Keeping the Feast with a New Book of Poems
Stephen Cushman is Robert C. Taylor Professor in the University of Virginia Department of English. Mr. Cushman has written twelve books, edited five works, and published more than forty articles on topics ranging from poetry to the Bible to the Civil War. He has also received many distinguished teaching awards throughout his career, including the Cavaliers' Distinguished Teaching Professor. In this Thoughts From the Lawn, Mr. Cushman discusses his most recent book and collection of poems, Keep the Feast.
Purple grapes, green grapes in shiny, luscious bunches. White-kernelled walnuts with cracked halves splayed. A pomegranate cleft so each red seed flashes out a tiny sun. Shelled chestnuts, brindled and meaty. Half a juicy orange. Cherries. Blackberries. Oysters on the half-shell, slick in raw sheen.
Details from the throne of Charles Dickens’s Ghost of Christmas Present, beheld by Ebenezer Scrooge in The Christmas Carol? No. All appear in Abraham Mignon’s seventeenth-century painting Still Life with Fruit, Oysters, and a Porcelain Bowl, which hangs in the Rijksmuseum. It also appears on the cover of Keep the Feast: Poems.
What is a feast? Is it simply a hearty meal shared on a special occasion, such as Thanksgiving? Among the ancients, feasts usually went with some kind of religious celebration or observance. A feast might correspond to a personal event, a marriage, or a birth. It might mark a communal success, like a bountiful harvest or deliverance from an enemy. Or it could coincide with a celestial or seasonal occurrence, such as the northward pivot of sunset after the winter solstice.
Today indigenous people of Alaska, Washington, and northwestern Canada still celebrate the potlach, a term from a Chinook word for giving or gift. A potlatch is a feast serving many purposes, among them maintaining spiritual communion with the dead and connection with the supernatural world.
In Exodus, YHWH commands Moses to tell the Israelites, “Thou shalt keep the feast of unleavened bread.” Centuries later, the Apostle Paul urged the small church at Corinth, “Therefore let us keep the feast, not with old leaven, neither with the leaven of malice and wickedness; but with the unleavened bread of sincerity and truth.”
What can such a commandment or exhortation mean to people who feel no particular connection to Exodus, to First Corinthians, or to the feasts of their precursors? What can such a commandment or exhortation mean to people in a country with news flooding in twenty-four hours a day, shopping seven days a week, and business transacted, in person or online, 365.25 days a year? Keep a feast? Observe a festival? Festoon a particular hour or day or week with garlands, literal or figurative? How quaint. How very old school.
The poems of Keep the Feast consider aspects of everyday life as opportunities or occasions for feasting in several senses, as when we speak of feasting our eyes on something. Through its etymological root, “feast” is kin to “festival,” “festive,” “festoon,” “fete,” and “fiesta.” Also to “apotheosis” and “enthusiasm.” Rain. Birds. Buildings. Historical markers. Tomatoes. Shadows. Love. Friends. Phones. Ruined buildings. Feuds with neighbors. Pandemics. Burials. Paintings. Anniversaries. To-do lists. How do these things invite feasting, festivity, festooning, enthusiasm, even apotheosis?
Many of the poems of Keep the Feast talk back to the Bible in a variety of tones. The centerpiece title poem is a sequence based on Psalm 119, longest of the psalms.
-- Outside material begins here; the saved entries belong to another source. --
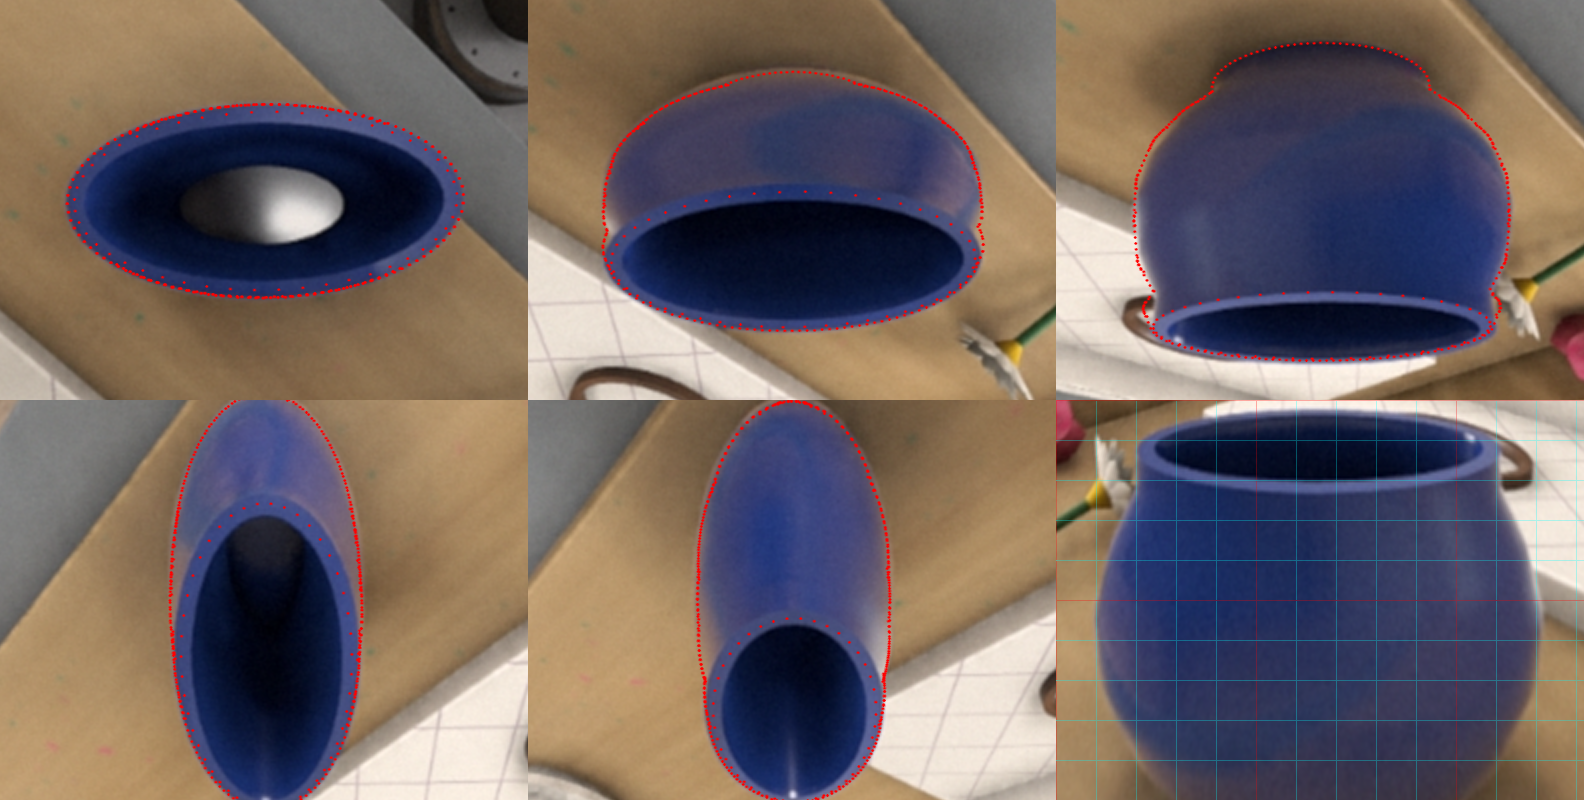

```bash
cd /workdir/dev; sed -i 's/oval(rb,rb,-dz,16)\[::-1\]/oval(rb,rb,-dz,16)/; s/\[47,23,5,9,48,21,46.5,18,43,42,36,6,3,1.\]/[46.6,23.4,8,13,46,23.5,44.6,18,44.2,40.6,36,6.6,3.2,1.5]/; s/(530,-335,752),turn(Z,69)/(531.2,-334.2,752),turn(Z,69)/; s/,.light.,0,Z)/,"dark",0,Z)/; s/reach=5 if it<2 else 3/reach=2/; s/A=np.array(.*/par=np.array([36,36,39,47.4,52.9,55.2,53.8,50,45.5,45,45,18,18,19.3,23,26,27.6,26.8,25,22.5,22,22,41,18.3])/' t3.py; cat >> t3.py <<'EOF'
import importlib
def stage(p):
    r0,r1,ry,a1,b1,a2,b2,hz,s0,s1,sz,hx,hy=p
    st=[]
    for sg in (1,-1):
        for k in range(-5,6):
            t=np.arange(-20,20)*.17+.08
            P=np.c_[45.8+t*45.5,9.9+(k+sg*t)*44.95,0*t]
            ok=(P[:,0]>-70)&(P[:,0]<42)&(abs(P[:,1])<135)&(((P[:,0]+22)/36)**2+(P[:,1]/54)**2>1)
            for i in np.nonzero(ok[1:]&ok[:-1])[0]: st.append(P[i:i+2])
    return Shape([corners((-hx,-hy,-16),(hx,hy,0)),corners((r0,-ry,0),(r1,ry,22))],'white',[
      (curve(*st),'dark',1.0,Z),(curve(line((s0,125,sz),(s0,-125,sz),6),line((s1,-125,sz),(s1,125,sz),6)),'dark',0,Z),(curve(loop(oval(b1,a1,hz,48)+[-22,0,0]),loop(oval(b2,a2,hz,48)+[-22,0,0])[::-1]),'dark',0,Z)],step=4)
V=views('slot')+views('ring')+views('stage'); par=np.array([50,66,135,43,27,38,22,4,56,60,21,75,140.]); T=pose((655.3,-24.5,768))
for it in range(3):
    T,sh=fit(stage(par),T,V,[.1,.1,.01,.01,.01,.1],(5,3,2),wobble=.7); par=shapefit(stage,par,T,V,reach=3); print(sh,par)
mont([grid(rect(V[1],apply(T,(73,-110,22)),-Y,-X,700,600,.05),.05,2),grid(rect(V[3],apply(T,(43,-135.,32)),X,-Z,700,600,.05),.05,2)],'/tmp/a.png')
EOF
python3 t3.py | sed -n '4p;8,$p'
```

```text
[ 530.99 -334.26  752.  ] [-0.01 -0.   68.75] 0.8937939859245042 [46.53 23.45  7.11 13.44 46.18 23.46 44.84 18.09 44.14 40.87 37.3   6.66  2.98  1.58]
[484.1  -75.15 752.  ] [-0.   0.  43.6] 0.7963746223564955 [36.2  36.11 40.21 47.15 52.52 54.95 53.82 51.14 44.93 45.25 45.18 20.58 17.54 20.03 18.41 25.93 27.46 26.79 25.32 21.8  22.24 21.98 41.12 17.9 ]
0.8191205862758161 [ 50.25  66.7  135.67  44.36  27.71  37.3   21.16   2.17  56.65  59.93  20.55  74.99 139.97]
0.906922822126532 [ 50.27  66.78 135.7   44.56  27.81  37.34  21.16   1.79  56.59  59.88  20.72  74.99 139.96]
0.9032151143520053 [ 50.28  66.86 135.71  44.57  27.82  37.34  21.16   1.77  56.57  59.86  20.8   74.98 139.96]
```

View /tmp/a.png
It explores the challenges of forming and maintaining intimate connection with the divine in an ordinary, everyday, secular world. In doing so, the sequence blends the vernacular with the sacred in the hope of serving a range of readers, believing or not. Like Psalm 119, “Keep the Feast” is an abecedarius, or an alphabetic acrostic. Among the ancients, this alphabetic ordering often served as a spiritual or meditative technique. “Keep the Feast” also follows the rhythmic patterning of ancient Hebrew verse and its typographic formatting in most standard Bibles.
With the loss of an e, a feast becomes a fast. Feasting and fasting appear to be opposites, and if we equate feasting with eating a lot and fasting with eating very little, they are. But originally, the word “fast” pointed to firm adherence to a specific practice, the kind of adherence implied by “steadfast” or “hold fast” or “fasten.” In what way is keeping a feast a kind of holding fast? With so many distractions vying for our attention, and the onslaught of so many stimuli dulling the uniqueness of any particular one, it may be that feast-keeping calls for both celebration and discipline; it may be that celebration itself is a discipline. If so, it is one Keep the Feast tries to practice.